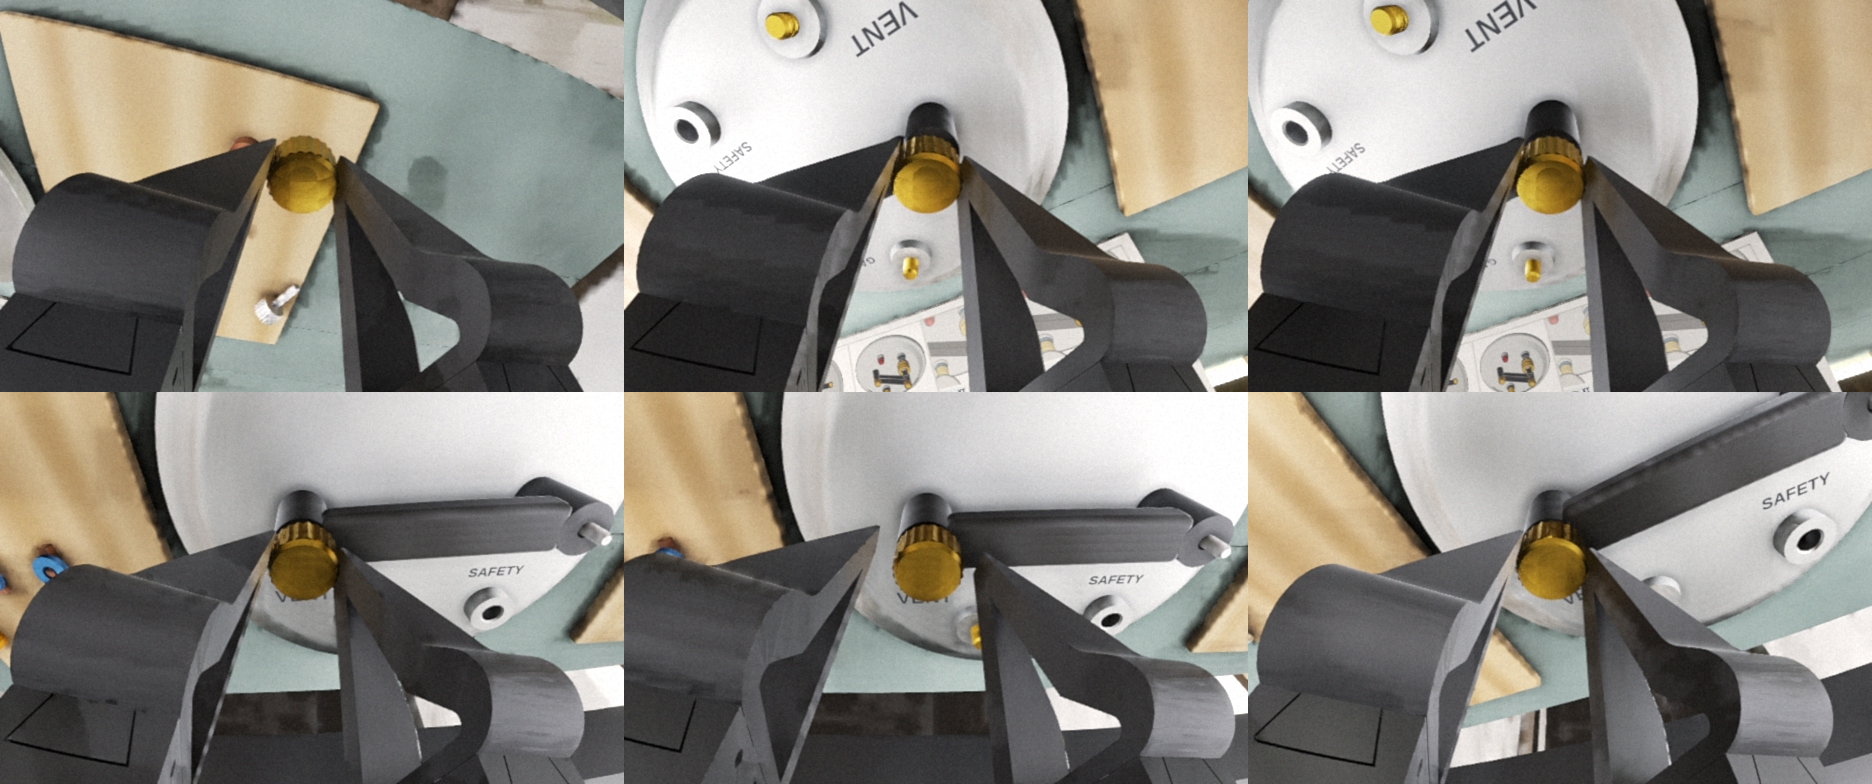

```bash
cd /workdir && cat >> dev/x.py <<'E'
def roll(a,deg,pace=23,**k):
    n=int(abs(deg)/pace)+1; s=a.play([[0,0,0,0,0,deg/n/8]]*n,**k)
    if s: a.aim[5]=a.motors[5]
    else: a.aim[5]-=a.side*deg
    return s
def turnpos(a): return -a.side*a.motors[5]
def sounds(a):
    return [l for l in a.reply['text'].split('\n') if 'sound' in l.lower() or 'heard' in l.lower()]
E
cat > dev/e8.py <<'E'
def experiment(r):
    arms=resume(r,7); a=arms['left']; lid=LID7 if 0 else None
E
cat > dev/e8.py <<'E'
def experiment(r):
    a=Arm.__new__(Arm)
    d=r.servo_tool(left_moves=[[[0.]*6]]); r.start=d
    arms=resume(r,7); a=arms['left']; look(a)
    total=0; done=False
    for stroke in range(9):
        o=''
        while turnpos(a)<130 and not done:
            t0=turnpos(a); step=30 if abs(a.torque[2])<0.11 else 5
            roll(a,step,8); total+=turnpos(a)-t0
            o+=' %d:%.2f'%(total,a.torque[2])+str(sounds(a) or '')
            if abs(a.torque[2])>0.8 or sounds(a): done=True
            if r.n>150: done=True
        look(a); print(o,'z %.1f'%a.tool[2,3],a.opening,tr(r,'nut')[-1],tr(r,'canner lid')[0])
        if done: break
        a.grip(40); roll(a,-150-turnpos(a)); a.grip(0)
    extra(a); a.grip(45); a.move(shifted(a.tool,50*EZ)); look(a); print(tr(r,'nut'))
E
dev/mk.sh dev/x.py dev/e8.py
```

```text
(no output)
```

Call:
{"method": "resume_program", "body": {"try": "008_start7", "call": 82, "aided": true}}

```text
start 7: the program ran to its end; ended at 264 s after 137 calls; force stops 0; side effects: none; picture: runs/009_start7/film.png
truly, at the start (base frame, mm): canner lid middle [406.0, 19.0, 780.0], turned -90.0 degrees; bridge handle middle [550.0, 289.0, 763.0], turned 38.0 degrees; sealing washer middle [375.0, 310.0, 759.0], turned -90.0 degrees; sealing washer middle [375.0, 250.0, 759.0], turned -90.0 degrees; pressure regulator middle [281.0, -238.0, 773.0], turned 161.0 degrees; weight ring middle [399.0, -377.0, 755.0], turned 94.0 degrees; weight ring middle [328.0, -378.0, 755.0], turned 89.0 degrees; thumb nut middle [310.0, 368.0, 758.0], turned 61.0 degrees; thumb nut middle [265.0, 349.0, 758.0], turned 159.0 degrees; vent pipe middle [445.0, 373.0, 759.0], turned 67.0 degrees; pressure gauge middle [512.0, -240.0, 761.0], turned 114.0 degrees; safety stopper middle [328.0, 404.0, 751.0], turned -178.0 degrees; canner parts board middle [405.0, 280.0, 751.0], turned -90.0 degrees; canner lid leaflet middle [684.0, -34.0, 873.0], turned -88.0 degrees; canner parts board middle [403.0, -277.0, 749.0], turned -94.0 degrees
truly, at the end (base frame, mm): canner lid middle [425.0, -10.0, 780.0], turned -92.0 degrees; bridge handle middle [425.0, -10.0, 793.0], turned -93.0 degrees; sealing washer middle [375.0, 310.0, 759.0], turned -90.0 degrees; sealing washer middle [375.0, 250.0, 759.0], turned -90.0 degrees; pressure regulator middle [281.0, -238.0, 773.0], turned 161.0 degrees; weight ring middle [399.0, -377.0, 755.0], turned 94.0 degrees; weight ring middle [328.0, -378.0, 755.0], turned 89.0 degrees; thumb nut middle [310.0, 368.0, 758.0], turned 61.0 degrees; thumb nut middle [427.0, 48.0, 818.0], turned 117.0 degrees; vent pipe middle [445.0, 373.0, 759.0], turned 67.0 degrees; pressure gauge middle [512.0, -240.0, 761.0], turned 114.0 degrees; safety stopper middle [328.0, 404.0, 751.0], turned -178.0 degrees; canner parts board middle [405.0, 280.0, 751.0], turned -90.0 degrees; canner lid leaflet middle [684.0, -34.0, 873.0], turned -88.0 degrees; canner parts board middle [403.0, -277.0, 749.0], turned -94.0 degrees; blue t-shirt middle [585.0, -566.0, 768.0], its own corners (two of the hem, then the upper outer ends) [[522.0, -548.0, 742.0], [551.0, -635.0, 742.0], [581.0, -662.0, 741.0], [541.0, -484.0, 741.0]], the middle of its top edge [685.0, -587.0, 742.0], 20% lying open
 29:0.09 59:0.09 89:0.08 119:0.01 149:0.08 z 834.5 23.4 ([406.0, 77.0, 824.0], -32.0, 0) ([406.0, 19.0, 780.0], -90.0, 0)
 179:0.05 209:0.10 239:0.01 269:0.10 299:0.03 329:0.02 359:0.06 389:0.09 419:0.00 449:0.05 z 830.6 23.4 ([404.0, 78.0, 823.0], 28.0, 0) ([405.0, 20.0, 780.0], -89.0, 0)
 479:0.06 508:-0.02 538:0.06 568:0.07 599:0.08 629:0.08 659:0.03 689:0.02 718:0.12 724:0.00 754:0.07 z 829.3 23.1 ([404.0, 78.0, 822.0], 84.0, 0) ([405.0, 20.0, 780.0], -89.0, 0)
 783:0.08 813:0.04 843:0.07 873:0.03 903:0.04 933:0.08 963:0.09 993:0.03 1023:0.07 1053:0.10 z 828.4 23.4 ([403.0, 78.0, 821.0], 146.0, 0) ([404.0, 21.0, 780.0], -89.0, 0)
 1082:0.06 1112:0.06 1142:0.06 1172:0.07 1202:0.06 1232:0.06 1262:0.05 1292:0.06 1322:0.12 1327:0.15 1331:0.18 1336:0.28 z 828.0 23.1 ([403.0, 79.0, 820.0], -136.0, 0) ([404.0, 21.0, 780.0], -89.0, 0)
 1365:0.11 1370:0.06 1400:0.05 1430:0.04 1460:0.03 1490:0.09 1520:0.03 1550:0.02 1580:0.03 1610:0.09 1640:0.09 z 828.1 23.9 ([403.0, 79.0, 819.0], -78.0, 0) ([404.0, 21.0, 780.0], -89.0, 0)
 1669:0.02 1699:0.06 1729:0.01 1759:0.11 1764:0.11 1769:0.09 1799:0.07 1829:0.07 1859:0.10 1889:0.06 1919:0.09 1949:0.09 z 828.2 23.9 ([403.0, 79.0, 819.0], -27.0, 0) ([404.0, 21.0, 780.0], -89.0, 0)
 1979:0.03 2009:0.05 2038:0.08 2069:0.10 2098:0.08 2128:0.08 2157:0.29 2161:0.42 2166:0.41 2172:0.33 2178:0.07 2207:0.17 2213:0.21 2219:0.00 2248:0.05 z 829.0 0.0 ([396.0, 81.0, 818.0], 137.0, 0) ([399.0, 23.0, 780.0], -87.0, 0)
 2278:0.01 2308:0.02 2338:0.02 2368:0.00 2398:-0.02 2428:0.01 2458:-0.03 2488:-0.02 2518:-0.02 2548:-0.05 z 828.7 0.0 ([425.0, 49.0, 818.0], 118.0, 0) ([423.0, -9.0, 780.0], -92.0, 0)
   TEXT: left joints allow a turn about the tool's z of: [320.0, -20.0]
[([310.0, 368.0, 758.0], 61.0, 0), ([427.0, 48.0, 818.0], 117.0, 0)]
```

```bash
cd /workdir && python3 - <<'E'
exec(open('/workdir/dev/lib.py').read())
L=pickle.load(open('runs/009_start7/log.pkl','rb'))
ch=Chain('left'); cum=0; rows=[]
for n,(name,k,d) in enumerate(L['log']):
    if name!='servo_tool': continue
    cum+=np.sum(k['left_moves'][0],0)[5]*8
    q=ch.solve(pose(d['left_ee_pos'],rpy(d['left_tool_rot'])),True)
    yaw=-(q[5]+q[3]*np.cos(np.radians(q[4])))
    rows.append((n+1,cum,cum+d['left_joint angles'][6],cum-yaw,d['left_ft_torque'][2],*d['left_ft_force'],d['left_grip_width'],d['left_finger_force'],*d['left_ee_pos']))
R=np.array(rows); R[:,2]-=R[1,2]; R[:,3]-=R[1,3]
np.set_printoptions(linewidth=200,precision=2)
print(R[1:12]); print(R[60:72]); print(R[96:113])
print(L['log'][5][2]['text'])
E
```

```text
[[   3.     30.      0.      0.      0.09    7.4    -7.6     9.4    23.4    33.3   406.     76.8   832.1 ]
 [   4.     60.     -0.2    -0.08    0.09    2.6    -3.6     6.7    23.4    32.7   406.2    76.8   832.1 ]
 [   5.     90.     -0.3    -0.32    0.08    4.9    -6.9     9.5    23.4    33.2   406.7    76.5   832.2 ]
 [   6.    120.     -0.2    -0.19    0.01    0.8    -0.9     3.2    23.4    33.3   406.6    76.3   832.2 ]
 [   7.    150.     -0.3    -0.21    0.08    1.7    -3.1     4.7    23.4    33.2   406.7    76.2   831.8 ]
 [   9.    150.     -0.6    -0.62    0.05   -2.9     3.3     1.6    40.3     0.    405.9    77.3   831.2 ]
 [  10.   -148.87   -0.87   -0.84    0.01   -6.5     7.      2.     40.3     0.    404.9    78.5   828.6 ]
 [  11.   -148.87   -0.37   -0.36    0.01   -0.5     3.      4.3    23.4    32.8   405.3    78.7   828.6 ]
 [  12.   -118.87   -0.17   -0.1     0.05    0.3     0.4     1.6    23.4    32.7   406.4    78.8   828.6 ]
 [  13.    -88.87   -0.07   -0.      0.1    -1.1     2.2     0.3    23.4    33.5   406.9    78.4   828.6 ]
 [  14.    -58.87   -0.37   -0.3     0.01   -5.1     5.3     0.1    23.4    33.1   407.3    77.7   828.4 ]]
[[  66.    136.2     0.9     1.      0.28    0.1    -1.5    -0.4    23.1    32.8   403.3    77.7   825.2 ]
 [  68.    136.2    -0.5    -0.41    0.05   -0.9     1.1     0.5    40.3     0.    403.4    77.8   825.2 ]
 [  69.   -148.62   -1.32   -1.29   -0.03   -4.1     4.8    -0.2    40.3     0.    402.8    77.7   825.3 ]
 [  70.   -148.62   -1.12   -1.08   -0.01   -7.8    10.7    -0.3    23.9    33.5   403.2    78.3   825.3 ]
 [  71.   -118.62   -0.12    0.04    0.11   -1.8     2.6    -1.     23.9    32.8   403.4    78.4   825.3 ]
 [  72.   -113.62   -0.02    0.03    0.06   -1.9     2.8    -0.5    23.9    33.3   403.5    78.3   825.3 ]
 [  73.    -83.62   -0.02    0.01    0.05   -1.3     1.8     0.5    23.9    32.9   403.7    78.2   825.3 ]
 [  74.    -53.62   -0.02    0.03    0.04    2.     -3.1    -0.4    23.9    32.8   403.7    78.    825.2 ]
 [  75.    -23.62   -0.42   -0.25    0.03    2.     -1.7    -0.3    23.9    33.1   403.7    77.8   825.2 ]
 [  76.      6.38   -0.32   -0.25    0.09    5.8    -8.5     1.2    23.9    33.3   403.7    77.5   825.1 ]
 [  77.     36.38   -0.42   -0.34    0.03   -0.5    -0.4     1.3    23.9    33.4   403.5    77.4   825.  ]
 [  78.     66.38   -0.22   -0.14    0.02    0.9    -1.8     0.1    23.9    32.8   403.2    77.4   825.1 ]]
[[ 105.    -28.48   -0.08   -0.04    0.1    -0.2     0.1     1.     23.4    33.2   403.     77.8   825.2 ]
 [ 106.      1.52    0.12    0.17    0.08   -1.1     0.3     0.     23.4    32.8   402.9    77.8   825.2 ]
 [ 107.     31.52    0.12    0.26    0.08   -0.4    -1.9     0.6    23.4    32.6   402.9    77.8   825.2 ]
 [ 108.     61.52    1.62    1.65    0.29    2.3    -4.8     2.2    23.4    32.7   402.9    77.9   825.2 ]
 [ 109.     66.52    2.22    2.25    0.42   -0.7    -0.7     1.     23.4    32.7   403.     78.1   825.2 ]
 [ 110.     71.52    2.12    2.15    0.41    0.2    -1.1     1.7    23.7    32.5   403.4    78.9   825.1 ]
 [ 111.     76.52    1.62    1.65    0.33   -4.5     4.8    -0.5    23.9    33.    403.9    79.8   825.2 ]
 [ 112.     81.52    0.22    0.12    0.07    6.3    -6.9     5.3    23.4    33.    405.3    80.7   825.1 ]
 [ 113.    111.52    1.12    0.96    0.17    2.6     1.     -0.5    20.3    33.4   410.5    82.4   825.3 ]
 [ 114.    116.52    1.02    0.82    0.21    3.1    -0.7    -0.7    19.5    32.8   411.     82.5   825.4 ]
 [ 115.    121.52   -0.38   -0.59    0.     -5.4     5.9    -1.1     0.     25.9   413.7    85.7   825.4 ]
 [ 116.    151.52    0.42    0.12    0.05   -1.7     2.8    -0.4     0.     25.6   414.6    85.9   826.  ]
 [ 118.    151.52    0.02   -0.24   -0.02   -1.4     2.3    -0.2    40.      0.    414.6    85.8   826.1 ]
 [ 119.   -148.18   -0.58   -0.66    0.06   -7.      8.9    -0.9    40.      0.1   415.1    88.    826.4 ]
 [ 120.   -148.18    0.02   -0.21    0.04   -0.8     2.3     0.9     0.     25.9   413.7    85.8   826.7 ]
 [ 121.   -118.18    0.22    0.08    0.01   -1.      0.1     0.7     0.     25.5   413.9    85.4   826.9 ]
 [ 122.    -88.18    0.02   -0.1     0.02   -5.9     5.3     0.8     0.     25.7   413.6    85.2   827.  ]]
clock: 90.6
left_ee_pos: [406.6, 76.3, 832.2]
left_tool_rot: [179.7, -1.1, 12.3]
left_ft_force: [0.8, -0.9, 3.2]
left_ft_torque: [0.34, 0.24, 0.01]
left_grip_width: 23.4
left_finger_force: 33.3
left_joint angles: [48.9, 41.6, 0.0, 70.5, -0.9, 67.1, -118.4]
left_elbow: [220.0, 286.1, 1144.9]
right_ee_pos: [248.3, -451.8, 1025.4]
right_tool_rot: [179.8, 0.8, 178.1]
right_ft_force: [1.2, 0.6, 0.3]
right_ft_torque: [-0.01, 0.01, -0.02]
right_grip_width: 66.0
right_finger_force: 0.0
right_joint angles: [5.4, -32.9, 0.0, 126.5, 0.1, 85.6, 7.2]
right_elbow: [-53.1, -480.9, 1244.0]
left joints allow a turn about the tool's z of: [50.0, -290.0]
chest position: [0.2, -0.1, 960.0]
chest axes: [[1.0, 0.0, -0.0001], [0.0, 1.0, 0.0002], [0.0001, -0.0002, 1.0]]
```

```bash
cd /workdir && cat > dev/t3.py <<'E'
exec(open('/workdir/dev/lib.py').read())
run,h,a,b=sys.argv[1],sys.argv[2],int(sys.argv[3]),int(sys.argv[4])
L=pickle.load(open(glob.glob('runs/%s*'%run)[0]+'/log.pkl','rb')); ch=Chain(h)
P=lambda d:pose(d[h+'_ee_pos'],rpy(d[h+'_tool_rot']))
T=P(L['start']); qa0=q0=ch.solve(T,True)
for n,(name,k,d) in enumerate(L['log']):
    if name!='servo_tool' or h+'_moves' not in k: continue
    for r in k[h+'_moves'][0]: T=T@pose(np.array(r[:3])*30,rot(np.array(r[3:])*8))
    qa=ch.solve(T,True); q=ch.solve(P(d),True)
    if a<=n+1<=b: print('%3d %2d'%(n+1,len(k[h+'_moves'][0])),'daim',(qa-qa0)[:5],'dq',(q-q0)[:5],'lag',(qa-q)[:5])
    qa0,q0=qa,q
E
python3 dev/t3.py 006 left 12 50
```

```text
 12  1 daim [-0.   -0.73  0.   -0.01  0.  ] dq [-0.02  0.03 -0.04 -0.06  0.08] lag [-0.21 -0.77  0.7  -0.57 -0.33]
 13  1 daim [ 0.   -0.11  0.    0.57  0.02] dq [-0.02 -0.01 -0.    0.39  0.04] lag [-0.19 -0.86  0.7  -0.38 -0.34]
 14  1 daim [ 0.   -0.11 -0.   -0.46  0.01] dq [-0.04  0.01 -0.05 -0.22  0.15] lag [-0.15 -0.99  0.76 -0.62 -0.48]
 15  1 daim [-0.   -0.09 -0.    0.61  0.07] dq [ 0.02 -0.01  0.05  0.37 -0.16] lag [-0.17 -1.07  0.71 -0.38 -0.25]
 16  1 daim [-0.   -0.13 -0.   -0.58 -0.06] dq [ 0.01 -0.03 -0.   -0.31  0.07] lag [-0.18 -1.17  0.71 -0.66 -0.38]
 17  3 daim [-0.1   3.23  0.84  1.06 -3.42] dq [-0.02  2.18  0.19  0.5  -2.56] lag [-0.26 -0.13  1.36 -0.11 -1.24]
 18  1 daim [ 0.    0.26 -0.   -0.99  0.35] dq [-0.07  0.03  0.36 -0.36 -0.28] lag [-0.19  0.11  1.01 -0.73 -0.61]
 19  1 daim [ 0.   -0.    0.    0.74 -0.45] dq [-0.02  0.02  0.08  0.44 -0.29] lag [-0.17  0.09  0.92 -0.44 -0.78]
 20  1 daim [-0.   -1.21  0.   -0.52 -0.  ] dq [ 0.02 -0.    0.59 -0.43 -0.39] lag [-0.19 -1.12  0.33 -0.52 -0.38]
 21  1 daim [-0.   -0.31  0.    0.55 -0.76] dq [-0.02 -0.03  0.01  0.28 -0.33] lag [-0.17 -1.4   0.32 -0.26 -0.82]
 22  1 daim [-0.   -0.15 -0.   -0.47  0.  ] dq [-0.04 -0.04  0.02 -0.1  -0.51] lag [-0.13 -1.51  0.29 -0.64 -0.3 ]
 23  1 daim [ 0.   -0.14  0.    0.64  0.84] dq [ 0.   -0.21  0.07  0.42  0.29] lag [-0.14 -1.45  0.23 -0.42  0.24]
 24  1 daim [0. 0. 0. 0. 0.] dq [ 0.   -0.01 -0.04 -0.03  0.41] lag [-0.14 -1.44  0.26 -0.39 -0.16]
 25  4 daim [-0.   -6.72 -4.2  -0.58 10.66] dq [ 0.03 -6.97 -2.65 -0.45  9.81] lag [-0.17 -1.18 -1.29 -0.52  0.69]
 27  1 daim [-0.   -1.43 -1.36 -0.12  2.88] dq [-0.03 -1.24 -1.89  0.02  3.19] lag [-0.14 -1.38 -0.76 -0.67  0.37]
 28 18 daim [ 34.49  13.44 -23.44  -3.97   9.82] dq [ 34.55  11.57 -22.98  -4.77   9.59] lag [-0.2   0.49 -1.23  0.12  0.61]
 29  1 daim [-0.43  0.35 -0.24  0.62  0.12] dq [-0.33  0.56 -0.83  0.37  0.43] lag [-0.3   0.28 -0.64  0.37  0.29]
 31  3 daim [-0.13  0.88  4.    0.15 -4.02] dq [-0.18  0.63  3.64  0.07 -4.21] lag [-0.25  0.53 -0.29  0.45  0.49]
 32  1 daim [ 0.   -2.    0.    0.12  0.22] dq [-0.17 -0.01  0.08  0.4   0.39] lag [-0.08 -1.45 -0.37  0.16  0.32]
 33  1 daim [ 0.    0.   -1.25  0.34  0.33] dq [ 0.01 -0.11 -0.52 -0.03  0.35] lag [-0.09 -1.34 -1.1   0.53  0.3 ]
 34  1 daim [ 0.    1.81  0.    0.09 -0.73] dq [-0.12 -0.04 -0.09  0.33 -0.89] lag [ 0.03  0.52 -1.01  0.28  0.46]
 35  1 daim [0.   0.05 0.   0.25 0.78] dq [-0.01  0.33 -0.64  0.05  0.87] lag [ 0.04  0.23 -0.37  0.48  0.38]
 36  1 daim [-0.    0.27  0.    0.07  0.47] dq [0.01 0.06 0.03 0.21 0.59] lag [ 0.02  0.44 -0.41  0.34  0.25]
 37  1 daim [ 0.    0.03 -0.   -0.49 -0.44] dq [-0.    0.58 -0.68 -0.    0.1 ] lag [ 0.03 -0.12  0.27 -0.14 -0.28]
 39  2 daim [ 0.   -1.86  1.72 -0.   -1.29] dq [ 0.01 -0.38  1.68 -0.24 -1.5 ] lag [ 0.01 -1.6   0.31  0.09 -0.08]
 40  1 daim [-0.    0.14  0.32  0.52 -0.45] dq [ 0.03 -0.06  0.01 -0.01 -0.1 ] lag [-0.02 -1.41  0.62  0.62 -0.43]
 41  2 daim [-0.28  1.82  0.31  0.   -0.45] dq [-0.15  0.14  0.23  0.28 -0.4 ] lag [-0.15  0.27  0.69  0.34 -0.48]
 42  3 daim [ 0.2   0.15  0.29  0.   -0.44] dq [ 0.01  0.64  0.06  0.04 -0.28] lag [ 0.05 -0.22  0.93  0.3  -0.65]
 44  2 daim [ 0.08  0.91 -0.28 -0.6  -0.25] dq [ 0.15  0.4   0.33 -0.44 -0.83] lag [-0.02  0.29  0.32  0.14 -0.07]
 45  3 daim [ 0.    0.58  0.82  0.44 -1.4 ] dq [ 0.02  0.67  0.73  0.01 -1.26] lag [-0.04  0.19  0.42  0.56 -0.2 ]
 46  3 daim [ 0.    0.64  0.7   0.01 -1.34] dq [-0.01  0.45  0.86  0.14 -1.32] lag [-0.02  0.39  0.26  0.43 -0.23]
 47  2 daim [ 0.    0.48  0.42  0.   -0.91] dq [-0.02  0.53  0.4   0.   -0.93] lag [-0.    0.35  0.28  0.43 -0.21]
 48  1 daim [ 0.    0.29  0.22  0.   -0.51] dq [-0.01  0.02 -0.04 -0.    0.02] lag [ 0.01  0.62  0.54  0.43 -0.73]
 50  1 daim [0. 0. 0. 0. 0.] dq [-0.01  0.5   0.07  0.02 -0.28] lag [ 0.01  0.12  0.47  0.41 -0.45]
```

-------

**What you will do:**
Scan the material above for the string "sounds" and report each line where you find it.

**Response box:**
def sounds(a):
            o+=' %d:%.2f'%(total,a.torque[2])+str(sounds(a) or '')
            if abs(a.torque[2])>0.8 or sounds(a): done=True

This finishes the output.